Analytic Study of Persistent Current in a Two-Channel Disordered Mesoscopic Ring

Abstract

We present an extensive analytical study of persistent current in a weakly disordered two-chain cylindrical ring threaded by an Aharonov-Bohm flux 0 < φ <φ0/2 (with φ0 the flux quantum) and described by the Anderson model. The effect of the disorder reveals a strong reduction of the persistent current for flux values near φ0/4. In conjunction with the pure system (zeroth order) current profile averaged over numbers of electrons and earlier results for the effect of disorder in one-dimensional rings, our two-channel results provide a simple interpretation of salient features of numerical results of Bouchiat and Montambaux (BM) for persistent current in an assembly of many-channel disordered rings.
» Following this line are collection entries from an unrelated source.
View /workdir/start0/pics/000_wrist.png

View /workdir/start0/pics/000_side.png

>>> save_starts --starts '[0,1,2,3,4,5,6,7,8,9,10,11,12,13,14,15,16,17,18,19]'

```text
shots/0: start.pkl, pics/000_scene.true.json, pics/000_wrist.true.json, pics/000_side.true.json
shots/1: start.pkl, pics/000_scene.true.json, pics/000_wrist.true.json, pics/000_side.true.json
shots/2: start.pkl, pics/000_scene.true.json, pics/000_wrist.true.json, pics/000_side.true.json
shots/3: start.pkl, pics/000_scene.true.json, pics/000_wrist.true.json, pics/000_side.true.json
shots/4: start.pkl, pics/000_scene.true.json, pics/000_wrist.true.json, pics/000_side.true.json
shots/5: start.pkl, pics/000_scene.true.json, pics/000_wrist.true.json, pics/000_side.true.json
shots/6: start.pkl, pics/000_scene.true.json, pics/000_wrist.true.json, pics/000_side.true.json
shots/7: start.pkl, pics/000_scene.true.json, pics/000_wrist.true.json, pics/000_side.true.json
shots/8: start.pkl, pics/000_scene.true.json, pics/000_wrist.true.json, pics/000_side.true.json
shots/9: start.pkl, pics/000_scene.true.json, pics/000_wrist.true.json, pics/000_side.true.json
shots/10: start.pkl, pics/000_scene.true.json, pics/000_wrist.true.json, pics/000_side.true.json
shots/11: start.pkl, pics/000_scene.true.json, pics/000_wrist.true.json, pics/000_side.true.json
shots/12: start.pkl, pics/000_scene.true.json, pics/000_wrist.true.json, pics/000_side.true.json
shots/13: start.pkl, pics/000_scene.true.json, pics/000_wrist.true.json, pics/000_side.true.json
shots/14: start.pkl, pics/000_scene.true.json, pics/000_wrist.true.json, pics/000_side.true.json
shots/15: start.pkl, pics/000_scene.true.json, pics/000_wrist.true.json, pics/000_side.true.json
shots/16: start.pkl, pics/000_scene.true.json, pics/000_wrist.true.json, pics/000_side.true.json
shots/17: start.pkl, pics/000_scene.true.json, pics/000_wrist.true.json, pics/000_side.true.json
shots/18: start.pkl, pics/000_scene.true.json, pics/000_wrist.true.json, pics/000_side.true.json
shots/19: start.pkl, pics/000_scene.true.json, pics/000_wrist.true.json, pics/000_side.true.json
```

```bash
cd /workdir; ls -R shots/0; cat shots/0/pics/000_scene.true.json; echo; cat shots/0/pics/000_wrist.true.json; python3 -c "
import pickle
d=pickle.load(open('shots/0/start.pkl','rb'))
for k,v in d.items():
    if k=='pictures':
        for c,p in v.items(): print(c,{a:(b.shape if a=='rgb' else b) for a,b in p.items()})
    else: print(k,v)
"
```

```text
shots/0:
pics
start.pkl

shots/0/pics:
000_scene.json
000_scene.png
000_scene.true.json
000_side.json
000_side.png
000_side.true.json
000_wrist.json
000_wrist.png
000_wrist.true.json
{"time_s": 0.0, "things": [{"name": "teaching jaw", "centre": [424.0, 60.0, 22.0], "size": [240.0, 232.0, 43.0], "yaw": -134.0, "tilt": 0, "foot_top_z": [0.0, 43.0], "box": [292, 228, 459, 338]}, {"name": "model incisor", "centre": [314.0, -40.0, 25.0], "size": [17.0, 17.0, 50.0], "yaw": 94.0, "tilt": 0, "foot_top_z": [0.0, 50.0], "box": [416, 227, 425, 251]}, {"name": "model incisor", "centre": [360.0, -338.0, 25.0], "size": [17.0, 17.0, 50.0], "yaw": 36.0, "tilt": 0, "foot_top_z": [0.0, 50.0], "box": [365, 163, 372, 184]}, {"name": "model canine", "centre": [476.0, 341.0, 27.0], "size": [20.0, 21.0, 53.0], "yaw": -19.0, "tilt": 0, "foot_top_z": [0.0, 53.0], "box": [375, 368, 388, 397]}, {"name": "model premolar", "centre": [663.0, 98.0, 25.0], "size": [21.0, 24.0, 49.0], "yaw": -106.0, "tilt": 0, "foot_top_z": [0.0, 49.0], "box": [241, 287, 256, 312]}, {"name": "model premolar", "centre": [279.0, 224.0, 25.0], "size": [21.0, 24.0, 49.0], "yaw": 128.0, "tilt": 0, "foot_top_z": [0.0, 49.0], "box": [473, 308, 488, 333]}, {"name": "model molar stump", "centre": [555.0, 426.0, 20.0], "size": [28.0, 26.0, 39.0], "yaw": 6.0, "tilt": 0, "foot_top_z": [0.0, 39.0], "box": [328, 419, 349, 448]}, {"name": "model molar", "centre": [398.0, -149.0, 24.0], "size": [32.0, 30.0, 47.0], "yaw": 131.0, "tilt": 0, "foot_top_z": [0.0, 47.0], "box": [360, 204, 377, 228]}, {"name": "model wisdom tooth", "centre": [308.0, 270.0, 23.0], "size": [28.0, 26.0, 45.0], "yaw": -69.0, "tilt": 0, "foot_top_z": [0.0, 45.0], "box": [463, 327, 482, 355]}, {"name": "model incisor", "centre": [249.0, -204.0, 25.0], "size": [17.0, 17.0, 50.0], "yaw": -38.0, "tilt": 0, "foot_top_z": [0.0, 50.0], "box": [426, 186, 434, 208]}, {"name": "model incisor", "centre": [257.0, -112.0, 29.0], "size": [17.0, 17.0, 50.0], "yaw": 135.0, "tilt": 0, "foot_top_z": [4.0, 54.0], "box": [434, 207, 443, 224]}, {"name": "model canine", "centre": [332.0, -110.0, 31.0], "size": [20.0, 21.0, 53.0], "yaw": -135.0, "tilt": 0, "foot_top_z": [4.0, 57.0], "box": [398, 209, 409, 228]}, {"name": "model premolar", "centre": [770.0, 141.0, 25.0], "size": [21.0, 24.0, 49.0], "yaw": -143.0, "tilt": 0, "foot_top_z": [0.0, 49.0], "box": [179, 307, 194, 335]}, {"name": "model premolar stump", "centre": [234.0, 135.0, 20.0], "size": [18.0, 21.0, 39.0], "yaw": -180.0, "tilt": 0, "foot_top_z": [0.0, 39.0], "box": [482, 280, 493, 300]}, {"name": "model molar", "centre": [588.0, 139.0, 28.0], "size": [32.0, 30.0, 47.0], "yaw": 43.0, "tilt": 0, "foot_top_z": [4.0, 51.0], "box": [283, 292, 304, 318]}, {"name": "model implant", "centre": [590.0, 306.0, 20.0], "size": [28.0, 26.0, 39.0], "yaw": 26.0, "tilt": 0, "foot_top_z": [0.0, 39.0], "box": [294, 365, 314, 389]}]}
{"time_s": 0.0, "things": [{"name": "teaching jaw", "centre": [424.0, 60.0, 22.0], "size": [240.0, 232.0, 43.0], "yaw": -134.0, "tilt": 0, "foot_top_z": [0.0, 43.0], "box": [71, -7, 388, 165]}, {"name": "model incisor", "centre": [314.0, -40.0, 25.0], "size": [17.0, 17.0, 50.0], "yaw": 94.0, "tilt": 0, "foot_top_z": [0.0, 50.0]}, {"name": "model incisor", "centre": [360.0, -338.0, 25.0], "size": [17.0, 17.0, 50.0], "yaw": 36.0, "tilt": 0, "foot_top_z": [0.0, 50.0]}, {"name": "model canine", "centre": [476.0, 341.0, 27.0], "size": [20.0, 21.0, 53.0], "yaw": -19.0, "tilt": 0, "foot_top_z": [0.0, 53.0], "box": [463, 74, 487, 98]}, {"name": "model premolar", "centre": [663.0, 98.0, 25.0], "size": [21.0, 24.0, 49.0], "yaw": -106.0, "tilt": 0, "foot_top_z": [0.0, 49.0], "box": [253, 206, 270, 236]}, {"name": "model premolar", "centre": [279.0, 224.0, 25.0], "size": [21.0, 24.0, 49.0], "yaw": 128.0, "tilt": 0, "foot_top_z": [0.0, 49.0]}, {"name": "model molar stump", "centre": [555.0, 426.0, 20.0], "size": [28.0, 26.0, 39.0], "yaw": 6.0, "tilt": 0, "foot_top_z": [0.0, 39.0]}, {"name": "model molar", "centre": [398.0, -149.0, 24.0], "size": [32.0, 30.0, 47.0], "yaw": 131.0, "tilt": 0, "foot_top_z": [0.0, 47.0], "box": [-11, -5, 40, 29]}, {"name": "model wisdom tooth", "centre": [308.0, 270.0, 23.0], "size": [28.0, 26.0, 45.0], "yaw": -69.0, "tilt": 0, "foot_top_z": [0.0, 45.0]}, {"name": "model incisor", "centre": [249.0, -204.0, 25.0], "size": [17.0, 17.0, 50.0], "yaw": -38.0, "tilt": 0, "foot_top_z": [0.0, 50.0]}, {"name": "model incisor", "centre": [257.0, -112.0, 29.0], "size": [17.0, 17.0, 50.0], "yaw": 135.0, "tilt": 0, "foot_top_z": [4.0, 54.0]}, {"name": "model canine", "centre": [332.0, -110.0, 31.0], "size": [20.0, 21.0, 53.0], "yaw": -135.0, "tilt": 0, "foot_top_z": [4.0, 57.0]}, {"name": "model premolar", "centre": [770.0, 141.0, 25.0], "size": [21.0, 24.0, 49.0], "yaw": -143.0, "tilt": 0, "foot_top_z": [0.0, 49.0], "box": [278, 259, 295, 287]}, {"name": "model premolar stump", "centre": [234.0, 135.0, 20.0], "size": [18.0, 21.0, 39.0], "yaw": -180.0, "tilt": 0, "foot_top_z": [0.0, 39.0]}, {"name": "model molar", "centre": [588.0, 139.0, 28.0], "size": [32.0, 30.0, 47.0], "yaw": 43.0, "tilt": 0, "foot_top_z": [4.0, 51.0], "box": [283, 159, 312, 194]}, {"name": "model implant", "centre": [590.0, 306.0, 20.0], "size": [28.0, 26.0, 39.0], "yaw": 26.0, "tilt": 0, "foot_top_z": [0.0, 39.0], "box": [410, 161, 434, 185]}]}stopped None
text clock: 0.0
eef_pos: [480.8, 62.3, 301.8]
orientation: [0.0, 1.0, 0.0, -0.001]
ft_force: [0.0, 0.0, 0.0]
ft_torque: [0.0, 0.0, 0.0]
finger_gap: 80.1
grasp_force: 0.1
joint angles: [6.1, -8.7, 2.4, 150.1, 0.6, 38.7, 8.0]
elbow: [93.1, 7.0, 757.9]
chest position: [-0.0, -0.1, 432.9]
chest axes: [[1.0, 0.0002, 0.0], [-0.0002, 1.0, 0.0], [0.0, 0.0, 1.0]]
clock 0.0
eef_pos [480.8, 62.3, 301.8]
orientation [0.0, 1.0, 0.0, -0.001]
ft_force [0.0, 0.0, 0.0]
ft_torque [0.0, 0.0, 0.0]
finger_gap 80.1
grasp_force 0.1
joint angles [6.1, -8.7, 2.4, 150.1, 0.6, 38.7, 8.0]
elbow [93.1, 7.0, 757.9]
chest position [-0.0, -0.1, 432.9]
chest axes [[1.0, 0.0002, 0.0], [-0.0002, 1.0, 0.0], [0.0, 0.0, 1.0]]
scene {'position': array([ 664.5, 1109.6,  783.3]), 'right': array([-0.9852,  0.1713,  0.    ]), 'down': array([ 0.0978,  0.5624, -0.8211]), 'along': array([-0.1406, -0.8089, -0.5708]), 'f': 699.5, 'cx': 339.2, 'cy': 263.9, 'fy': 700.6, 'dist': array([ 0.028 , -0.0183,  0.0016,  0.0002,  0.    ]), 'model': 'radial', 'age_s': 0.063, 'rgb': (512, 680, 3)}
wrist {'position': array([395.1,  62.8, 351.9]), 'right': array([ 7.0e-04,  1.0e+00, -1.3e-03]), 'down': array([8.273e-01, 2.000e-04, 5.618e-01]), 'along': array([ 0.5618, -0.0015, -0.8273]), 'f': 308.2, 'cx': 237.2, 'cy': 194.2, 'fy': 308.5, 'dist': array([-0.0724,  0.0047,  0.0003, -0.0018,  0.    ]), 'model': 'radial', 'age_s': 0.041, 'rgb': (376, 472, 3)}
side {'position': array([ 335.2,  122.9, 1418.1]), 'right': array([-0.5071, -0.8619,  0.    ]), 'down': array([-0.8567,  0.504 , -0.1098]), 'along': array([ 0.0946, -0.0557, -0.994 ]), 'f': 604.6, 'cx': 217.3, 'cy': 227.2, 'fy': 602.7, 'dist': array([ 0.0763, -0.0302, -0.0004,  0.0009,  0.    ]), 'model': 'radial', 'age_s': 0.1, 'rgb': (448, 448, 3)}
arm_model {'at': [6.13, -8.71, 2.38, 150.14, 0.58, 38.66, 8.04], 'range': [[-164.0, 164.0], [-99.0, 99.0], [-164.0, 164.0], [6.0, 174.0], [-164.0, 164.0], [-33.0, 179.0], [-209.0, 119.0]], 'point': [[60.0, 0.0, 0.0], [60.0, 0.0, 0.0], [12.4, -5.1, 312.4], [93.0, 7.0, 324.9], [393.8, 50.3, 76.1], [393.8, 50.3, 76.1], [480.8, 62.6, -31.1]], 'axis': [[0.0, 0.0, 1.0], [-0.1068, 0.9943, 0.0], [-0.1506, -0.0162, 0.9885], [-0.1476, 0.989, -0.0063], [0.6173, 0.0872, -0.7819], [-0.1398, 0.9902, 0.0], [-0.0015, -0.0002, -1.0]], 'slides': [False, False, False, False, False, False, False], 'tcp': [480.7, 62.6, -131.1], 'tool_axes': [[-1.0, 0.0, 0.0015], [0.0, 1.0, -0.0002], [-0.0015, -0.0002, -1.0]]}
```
Single-channel (one-dimensional) effects are responsible for the dip in the persistent obtained by BM near φ=0 and the corresponding peak near φ0/2, while the effect of disorder in independent channel pairs accounts for abrupt decreases of current superimposed to a continuous linear decay as the flux value φ0/4 is approached from above and from below, respectively. The persistent current in the two-channel ring involves a free particle current averaged over electron numbers of periodicity φ0/2, and a dominant disorder effect which has periodicity φ0.